Adios to Tears is the very personal story of Seiichi Higashide (1909-97), whose life in three countries was shaped by a bizarre and little-known episode in the history of World War II. Born in Hokkaido, Higashide emigrated to Peru in 1931. By the late 1930s he was a shopkeeper and community leader in the provincial town of Ica, but following the outbreak of World War II, he--along with other Latin American Japanese--was seized by police and forcibly deported to the United States. He was interned behind barbed wire at the Immigration and Naturalization Service facility in Crystal City, Texas, for more than two years.

After his release, Higashide elected to stay in the U.S. and eventually became a citizen.
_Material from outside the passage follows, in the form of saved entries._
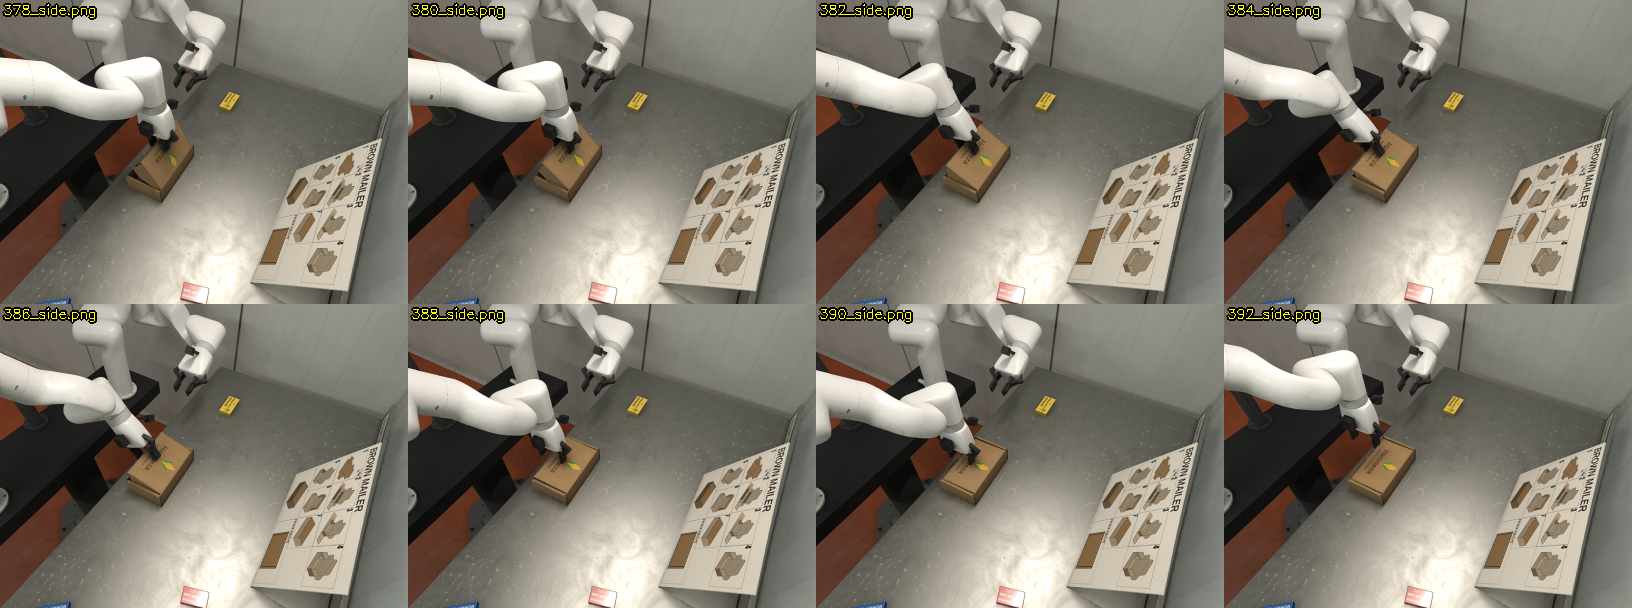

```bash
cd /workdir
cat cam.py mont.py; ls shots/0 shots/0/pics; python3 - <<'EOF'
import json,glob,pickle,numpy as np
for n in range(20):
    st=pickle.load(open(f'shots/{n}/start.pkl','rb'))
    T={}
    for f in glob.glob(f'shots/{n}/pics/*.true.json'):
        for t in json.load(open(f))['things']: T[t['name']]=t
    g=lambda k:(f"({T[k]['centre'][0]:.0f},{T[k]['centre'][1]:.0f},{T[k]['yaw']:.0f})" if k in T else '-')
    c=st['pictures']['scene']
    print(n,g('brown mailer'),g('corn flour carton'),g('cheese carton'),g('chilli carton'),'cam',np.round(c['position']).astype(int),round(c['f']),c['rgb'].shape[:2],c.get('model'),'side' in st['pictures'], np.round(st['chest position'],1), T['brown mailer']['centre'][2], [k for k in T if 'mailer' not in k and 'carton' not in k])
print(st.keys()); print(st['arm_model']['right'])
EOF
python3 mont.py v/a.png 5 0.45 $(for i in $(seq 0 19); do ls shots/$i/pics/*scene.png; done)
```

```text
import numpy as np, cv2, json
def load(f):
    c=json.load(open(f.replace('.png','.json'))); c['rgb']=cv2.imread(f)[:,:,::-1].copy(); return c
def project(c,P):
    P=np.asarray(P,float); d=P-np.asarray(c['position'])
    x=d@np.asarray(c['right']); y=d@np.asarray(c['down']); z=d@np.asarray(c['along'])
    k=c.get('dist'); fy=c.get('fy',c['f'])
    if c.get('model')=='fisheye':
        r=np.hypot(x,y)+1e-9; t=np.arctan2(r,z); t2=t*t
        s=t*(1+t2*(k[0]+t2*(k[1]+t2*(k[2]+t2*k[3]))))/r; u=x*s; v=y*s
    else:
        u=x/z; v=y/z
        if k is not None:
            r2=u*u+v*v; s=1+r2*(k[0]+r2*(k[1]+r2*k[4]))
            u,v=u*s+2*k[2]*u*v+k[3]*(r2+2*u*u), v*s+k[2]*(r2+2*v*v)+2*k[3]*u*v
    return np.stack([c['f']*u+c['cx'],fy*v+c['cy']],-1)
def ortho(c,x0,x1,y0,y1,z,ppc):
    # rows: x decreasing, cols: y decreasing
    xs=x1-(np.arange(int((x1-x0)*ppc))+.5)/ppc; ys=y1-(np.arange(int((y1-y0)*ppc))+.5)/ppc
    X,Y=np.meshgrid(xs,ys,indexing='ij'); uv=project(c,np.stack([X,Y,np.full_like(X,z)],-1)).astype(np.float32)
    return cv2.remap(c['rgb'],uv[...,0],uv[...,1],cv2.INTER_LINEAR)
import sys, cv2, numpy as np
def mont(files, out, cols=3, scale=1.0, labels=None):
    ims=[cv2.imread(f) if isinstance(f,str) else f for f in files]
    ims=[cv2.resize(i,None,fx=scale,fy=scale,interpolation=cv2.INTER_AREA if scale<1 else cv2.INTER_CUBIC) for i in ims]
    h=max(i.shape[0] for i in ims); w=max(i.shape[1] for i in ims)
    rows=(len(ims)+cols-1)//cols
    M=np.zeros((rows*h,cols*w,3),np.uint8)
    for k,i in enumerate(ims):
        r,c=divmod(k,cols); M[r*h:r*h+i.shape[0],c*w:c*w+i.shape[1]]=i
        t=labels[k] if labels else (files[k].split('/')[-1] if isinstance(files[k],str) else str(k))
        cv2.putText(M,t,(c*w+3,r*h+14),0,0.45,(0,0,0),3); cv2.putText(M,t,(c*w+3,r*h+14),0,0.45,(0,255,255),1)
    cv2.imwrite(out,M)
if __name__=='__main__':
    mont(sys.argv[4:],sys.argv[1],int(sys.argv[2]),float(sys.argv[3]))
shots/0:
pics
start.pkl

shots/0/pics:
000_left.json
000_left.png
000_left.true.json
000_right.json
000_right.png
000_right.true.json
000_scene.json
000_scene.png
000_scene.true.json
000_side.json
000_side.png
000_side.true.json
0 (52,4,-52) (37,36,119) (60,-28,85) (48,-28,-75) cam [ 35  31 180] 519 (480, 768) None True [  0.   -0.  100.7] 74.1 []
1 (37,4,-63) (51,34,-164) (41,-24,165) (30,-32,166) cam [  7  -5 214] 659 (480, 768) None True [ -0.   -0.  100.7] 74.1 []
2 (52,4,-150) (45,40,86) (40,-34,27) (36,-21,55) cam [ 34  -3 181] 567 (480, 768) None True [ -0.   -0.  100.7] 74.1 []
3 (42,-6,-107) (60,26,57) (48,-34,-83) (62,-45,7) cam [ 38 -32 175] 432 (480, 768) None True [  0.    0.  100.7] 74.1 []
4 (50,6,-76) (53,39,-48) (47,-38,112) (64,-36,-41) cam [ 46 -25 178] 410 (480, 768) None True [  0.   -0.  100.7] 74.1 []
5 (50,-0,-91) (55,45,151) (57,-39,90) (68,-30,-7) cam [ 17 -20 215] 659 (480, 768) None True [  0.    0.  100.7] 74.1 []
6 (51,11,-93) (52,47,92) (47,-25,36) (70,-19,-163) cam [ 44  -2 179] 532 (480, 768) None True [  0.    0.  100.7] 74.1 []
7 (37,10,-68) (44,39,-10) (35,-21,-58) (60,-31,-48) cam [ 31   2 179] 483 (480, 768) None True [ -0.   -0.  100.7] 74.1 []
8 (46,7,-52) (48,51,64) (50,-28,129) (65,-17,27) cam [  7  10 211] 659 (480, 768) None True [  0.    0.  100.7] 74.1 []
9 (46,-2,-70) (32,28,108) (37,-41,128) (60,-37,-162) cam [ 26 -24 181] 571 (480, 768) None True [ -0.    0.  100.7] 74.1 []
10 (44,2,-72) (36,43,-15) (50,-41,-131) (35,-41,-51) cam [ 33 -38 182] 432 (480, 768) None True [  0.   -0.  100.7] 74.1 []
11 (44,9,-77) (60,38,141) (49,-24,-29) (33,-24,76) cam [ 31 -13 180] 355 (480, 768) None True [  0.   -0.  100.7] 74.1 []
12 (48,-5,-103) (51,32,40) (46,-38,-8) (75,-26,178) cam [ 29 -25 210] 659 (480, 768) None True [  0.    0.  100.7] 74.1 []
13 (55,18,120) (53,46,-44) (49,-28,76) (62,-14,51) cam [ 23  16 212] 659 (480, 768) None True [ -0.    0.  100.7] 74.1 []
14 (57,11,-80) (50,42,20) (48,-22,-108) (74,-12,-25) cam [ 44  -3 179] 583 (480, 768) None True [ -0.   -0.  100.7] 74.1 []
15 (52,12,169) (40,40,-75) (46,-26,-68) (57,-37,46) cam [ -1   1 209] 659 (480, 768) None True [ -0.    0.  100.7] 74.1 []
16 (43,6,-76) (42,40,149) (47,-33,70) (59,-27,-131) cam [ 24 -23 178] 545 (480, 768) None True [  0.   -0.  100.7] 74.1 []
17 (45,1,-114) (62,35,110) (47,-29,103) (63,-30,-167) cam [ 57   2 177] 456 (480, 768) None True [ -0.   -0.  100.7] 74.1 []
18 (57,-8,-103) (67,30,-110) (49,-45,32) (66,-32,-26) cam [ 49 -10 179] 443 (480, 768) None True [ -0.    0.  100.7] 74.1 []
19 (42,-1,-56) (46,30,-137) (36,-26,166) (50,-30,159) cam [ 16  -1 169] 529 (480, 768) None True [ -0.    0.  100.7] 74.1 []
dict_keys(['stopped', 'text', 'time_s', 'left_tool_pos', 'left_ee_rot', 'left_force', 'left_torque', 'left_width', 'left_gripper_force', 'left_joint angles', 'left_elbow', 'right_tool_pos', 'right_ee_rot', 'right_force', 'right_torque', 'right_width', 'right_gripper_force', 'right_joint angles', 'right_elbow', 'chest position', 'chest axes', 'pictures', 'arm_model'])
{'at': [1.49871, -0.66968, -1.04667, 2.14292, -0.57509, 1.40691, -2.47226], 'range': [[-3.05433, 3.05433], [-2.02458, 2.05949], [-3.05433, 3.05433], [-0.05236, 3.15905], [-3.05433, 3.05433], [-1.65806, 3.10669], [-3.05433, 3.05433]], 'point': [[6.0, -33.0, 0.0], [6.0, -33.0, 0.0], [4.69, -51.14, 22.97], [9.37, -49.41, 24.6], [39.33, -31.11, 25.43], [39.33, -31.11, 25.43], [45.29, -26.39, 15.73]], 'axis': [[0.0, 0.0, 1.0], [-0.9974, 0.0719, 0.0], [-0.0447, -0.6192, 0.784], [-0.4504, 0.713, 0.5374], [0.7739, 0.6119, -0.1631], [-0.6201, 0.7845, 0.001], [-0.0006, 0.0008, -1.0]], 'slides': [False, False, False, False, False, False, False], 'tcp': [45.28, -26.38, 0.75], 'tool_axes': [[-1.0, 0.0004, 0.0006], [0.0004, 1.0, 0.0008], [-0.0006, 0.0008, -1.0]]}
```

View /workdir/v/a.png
For years, he was a leader in the effort to obtain redress from the American government for the violation of the human rights of the Peruvian Japanese internees.

Higashide's moving memoir was translated from Japanese into English and Spanish through the efforts of his eight children, and was first published in 1993. This second edition includes a new Foreword by C. Harvey Gardiner, professor emeritus of history at Southern Illinois University and author of Pawns in a Triangle of Hate: The Peruvian Japanese and the United States; a new Epilogue by Julie Small, cochair of Campaign for Justice-Redress Now for Japanese Latin Americans; and a new Preface by Elsa H. Kudo, eldest daughter of Seiichi Higashide.